The old ways of doing business by sending cheques or share certificates through the post can survive a 10-day timetable. So some brokers will continue to do things as they always have done.

But they should be treating the 10-day rolling settlement system - T+10 in the jargon - as a dress rehearsal for a new way.

This will mean investors allowing their brokers to hold their certificates. They will not just physically hold the paper - they will register the certificates in a nominee name under their control.

This is probably already familiar to many investors who give their brokers or advisers discretionary management of their portfolios. But it will have to become the norm.

Crest, the paperless trading system, will reinforce the change and make the notion of ''holding' shares that only exist on computer seem even more remote. On the other side, it will be impossible to pay for shares in the old way. Either the money will have to be sitting in an account to which the broker has access, or trades will have to rely on existing shares as security.

Ordinary credit cards cannot be used for Stock Exchange dealing, but Switch and Delta debit cards can be used, and this seems the cleanest option.

But brokers will want to encourage their clients to deal, so they may be willing to offer competitive savings rates that make an attractive parking place for cash.

Brutally, private investors do not have much say in this transformation, which is geared to the smoother working of the market for the institutions. Let's hope that the change engenders a wave of competition and that investors are not hemmed in too tightly.

THE HOUSE market is still dismally flat. Sellers despair of any interest and buyers cannot find the bargains they expect.

One estate agent, Glentree Estates, has a refreshing attitude.

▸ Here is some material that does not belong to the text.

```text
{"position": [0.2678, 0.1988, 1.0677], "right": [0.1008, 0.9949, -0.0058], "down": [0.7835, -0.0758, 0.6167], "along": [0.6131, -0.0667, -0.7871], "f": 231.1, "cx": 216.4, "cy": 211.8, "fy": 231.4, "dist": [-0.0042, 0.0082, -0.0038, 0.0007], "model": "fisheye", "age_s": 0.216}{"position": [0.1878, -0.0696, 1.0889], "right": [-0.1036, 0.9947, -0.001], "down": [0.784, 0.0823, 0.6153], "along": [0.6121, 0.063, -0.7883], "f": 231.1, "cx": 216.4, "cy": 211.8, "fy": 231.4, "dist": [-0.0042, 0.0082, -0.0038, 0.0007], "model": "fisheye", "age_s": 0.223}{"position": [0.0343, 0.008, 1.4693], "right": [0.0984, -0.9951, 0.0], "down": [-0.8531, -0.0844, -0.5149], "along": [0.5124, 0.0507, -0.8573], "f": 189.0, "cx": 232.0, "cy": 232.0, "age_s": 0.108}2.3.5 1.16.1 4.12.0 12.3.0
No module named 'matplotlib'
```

It has some charming cottages in Hampstead Garden Suburb to sell. It claims to be marketing these properties at 5 to 10 per cent below a realistic price. This generates a flurry of offers.

The potential buyers are then asked to put in their best offer by a certain date, and, says the estate agent, this competitive atmosphere results in a price even above the one they first thought of.

In one instance, a three-bedroom cottage was marketed at 'offers in the region of pounds 115,000'. The final price was pounds 121,516. Those extra odd pounds are the sign of a buyer who is really keen to purchase and doesn't want to be thwarted by someone with a round-numbers mentality.

It takes at least two buyers to create a bidding flurry. These tactics will not work when sellers are not prepared, or are unable, to accept a reasonable price because of negative equity. They also will not succeed where the property is defective or unattractive.

But the come-on of what seems like a cheap deal is just the right way to tempt buyers. Once tempted over the doorstep, they will stretch to get the home they really want.

LONDON TRANSPORT has its Baker Street office for lost property. The Post Office has Belfast for stray letters. But British Rail, it seems, has every station in the land as a potential depot for items lost by travellers.

It's maddening. As someone who has managed to lose two treasured but nearly valueless things on trains this week, I can't believe there isn't a way of manning offices or telephones to provide a speedy tracking service for lost objects - perhaps a premium phone line so those who want to hunt for their lost belongings would pay for the service.